Escursione nel cuore del PNALM, mese di settembre, obbiettivo assistere ai rituali dei cervi in calore, vedere i loro combattimenti, ascoltare i loro bramiti e contare il loro harem di femmine. Partenza dalla carrareccia sopra Barrea direzione K6. Parcheggiata la macchina si percorre circa 1km per raggiungere l'imbocco del sentiero K4 direzione Lago Vivo. Il cartello riporta 2h10 per Lago Vivo, ed è molro attendibile. Il tracciato sempre ben segnalato si snoda lungo il canalone scavato dal Resione, si sale con un bel dislivello, 400mt circa prima di arrivare alla piana di Lago Vivo dove si ha subito l'impatto visivo con il monte Iamiccio sulla destra Petroso e a sinistra l'Altare. Il Lago è più che altro uno stagno nel quale all'alba si abbeverano gli animali selvatici che poi lasciano il posto alle vacche. Si incontra sulla sinistra la fonte degli uccelli e l'attacco dei sentieri K4 per il Serrone e valico di Barrea e K5 per Selva Bella e il K3. Noi come al solito siamo andati sulla destra del Lago direzione Monte Iamiccio. Si sale leggermente per arrivare alla valle Cupella dove se si è fortunati è possibile vedere numerosi cervi che si aggirano intorno a delle pozze d'acqua. Il panorama è fantastico, oltre al Petroso e l'Altare si incomincia ad intravedere anche il Tartaro. Dopo aver osservato due cervi maschi sconfitti in battaglia ci siamo diretto verso lo Iamiccio dove ci aspettava un enorme esemplare di cervo maschio che dall'alto del monte osservava tutta la valle sottostante. La salita per lo Iamiccio è avvenuta fuori sentiero in quanto non esiste un vero e propio sentiero segnato ma degli omini segnano la via. Ci siamo spinti in linea retta verso la vetta e anche se il monte supera di poco i 2000 la sua ripidità spezza le gambe, 300mt di dislivello in 1km circa. Arrivati in cima la sorpresa, un branco di almeno 30 esemplari di cervi con il maschio gigantesco che si vedeva dal basso.Il panorama anche se ridotto dalle nuvole basse è meraviglioso. Barrea e il suo Lago, Monte Chiarano, Monte Greco e la Rocca Chiarano, la valle Jannaghera, il Capraro il Balzo delle chiese, il rifugio di Forca Resuni, il Petrosello, Petroso Altare Tartaro e la Meta, la conca dei Biscurri col Monte Miele, il Lago della Montagna Spaccata e Alfedena...

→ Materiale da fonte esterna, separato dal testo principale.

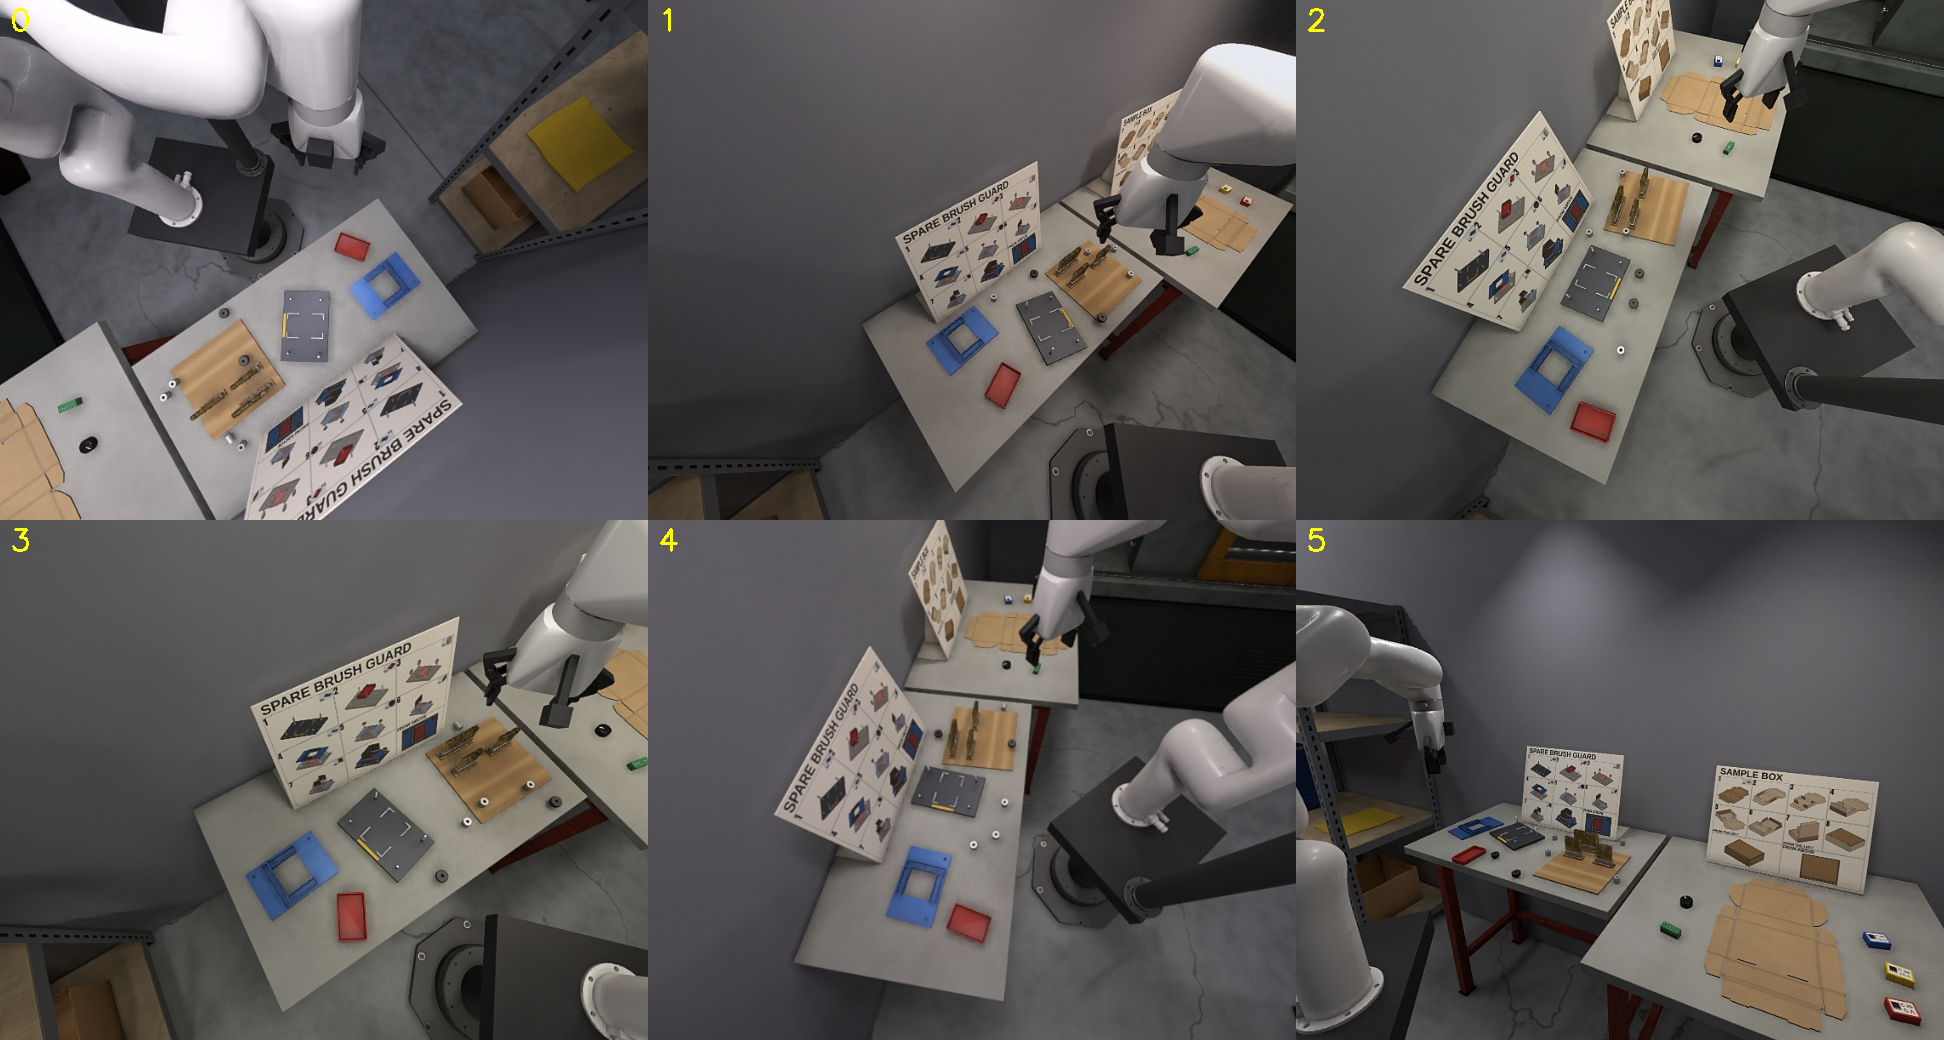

La discesa l'abbiamo presa dalla sella dello Iamiccio dove abbiamo preso il sentiero che riconduce alla valle Cupella. Dalla valle ci siamo diretti verso la Valle Lunga per vedere se ci fossero altri cervi ma si erano arrampicati su per il monte Miele e abbiamo (dopo una breve sosta) deciso di scendere per il sentiero K3 sino all'incrocio con il k4 prendendo per la Selva Bella e evitando il Serrone che avrebbe prolungato la discesa di molti km. Con un oretta si ritorna alla fonte degli Uccelli e da li si ripercorre a ritroso il K4 sino al K6 e al punto di partenza.
Pur non essendo molto lungo come giro, 16km circa rimane pur sempre impegnativo o per lo meno l'ho accusato molto sulle gambe, la discesa è scorbutica, sull'umido tra rocce scivolose e fanghiglia è facile perdere l'equilibrio e la tensione stanca. Ho valutato il percorso con un livello medio in quanto chi è ben allenato o in forma lo può variare a suo piacimento includendo la salita al Monte Tartaro e all'Altare con discesa sulla valle cupella (come era nostra intenzione) o salire sulla Meta e poi scendere per L1-L2-K3.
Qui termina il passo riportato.